December 7th 2009 1:30PM


Before making her new record, 'The Fall,' Norah Jones split up with her longtime boyfriend, Lee Alexander, who also happened to be her bassist and chief musical collaborator. While she has said the two are still friends and they hope to work together again at some point, it presented Jones with a perfect opportunity to stretch out musically.

"I wasn't planning on my next record being anything different necessarily," she tells Spinner. "But then it became obvious it was time to try new things." The song that led her to realize this album wasn't meant to be another piano-based collection and should be heavier on guitars was ironically one she first took the guitars out of.

"The first song that kind of sounded different was 'Chasing Pirates.' It wasn't because of guitars at all; it's because I took the guitar out of the mix, and the keyboard sound and the interesting drum groove for me was pretty different," she says. "It was the first song that made me think, 'Oh, this is cool.
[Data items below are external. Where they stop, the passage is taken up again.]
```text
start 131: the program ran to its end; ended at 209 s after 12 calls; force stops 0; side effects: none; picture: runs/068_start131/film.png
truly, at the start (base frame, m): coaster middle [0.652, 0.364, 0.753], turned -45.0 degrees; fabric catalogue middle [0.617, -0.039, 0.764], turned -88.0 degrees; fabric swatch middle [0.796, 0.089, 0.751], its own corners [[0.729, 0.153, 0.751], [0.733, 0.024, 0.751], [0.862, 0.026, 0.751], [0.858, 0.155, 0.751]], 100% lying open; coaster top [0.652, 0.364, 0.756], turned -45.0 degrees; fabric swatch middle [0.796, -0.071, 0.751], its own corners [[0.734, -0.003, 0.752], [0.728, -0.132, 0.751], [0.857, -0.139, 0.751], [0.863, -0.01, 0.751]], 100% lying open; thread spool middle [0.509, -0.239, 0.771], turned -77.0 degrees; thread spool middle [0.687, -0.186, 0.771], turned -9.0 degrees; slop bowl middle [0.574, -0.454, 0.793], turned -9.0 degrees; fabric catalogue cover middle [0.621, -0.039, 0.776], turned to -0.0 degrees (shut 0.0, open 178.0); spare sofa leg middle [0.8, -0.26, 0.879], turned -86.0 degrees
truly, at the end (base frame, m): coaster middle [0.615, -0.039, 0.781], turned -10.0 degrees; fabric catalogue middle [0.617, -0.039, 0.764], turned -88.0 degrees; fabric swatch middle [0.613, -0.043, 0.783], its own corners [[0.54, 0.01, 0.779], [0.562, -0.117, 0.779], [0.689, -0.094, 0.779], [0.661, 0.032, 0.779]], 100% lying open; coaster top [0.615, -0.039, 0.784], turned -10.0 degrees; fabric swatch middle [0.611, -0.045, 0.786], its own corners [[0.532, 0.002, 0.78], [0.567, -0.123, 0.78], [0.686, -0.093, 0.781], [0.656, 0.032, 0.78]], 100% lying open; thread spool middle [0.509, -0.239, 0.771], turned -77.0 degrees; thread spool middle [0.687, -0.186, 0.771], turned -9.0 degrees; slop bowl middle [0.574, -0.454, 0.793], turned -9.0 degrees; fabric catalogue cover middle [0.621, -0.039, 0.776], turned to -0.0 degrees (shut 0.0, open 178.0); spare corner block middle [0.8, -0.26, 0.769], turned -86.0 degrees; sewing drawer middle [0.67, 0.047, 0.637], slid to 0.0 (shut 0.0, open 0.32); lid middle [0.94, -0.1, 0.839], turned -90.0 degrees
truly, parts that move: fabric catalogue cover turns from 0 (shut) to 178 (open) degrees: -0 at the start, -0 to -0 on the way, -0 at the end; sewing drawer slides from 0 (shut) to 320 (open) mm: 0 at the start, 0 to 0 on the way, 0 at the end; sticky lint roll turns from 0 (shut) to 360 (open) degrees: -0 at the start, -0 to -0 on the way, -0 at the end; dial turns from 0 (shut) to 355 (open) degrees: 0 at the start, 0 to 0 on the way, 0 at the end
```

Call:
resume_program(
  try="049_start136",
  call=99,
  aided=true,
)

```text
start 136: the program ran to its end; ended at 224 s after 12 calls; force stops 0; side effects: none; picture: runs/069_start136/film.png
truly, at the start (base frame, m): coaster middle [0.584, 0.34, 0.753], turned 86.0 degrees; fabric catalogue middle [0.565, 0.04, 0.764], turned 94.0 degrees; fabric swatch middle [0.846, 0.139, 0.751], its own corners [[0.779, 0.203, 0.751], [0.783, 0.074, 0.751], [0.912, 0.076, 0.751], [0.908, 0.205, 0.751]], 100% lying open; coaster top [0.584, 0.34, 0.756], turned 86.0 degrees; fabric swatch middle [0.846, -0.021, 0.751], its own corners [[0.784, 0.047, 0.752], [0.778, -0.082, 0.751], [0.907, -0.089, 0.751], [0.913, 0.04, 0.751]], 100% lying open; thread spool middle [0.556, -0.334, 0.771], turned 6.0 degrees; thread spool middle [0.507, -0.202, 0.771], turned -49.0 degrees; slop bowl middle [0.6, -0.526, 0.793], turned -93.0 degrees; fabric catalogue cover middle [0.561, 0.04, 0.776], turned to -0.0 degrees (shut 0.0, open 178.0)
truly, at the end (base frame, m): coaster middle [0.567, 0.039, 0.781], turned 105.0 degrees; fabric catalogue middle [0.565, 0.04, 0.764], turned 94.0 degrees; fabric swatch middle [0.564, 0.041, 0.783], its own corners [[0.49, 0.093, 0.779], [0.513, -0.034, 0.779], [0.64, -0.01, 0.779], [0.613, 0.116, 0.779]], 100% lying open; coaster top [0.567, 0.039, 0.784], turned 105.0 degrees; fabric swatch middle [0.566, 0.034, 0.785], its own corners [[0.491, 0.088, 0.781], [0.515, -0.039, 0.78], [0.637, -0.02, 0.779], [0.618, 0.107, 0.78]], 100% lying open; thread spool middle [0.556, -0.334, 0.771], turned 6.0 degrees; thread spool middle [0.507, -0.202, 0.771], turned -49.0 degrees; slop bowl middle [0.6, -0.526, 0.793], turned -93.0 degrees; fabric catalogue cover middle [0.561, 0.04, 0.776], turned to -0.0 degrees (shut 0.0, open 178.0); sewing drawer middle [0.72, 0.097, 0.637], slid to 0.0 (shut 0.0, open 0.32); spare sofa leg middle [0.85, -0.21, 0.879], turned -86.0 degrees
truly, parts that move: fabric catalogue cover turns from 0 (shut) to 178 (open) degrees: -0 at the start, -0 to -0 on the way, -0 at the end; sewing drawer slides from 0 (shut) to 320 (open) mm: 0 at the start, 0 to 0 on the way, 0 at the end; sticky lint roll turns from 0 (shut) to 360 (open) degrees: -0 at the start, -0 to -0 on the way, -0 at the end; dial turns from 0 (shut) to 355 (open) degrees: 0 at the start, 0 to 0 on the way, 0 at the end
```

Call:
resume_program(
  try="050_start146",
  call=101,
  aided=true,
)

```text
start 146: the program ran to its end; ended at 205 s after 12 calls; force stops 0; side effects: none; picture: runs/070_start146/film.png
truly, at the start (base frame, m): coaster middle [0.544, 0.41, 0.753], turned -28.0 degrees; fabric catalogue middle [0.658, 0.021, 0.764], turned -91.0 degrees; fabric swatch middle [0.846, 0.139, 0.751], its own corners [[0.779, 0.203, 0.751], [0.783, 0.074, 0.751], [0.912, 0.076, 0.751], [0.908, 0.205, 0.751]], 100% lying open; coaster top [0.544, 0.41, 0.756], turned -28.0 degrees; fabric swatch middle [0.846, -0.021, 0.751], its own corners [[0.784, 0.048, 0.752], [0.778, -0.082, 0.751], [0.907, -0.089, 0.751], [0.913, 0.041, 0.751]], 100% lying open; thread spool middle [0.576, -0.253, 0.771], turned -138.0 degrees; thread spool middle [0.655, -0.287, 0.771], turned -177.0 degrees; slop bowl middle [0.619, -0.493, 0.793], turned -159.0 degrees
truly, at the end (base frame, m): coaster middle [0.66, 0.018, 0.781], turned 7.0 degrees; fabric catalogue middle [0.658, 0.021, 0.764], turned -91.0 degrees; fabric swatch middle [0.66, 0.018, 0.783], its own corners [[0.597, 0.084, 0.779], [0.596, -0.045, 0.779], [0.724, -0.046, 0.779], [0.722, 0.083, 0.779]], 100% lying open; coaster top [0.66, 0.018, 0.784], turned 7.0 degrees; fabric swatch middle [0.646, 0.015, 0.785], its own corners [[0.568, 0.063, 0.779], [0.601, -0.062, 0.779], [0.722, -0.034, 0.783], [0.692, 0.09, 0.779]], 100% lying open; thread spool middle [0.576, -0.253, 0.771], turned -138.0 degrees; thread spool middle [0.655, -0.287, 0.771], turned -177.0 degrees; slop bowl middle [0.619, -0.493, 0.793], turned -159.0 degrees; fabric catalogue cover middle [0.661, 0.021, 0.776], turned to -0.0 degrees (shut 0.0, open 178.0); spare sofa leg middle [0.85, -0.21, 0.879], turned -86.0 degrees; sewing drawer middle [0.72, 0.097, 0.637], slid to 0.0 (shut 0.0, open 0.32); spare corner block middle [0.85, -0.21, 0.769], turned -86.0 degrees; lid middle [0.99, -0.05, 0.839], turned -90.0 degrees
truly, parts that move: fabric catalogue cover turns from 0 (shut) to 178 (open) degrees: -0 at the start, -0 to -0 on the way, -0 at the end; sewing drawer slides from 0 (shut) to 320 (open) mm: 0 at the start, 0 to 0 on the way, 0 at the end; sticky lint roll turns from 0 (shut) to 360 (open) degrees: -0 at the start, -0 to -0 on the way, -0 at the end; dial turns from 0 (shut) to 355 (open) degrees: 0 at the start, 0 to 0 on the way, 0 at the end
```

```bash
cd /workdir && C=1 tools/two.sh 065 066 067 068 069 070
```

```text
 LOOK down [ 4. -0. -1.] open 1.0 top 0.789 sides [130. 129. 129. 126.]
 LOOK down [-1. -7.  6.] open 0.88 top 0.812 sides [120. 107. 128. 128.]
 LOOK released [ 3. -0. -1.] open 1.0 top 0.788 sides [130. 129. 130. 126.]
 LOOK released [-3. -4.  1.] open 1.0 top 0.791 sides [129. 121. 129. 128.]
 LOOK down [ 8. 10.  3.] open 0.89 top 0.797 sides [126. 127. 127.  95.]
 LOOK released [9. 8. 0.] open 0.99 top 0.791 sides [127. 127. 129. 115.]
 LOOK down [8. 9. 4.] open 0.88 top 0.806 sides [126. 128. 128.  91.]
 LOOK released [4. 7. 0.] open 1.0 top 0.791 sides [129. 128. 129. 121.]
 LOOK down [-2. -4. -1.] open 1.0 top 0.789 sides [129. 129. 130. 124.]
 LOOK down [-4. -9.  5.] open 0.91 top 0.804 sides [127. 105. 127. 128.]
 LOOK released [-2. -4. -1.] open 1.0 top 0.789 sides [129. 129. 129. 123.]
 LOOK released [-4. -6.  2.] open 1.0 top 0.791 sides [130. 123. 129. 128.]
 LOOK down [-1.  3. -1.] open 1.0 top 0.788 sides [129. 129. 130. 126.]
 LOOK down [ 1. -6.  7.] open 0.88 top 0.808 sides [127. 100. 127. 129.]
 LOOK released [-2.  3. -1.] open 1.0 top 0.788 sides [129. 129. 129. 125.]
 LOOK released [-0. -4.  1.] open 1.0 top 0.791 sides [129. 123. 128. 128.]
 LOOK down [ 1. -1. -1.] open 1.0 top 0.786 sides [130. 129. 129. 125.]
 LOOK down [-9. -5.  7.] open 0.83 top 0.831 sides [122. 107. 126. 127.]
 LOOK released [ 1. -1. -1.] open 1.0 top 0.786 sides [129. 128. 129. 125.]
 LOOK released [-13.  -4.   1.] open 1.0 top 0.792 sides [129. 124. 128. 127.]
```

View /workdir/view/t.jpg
Maybe some of the other songs can go in a different direction like this.' At that point, I was working at home with people I worked with before and that's when I decided to find a producer outside of my circles to help me bring all this stuff together."

Without divulging names, Jones tells Spinner that finding the right producer was difficult. "I had gone through a lot of producers already, worked with one, talked with several and it just wasn't working out. I was pretty frustrated," she says. Then Tom Waits' 'Mule Variations' came to the rescue. "I thought, 'What I really want is a great engineer to get the sounds the way I want them. So I was kind of looking at ['Mule Variations'] for an engineer."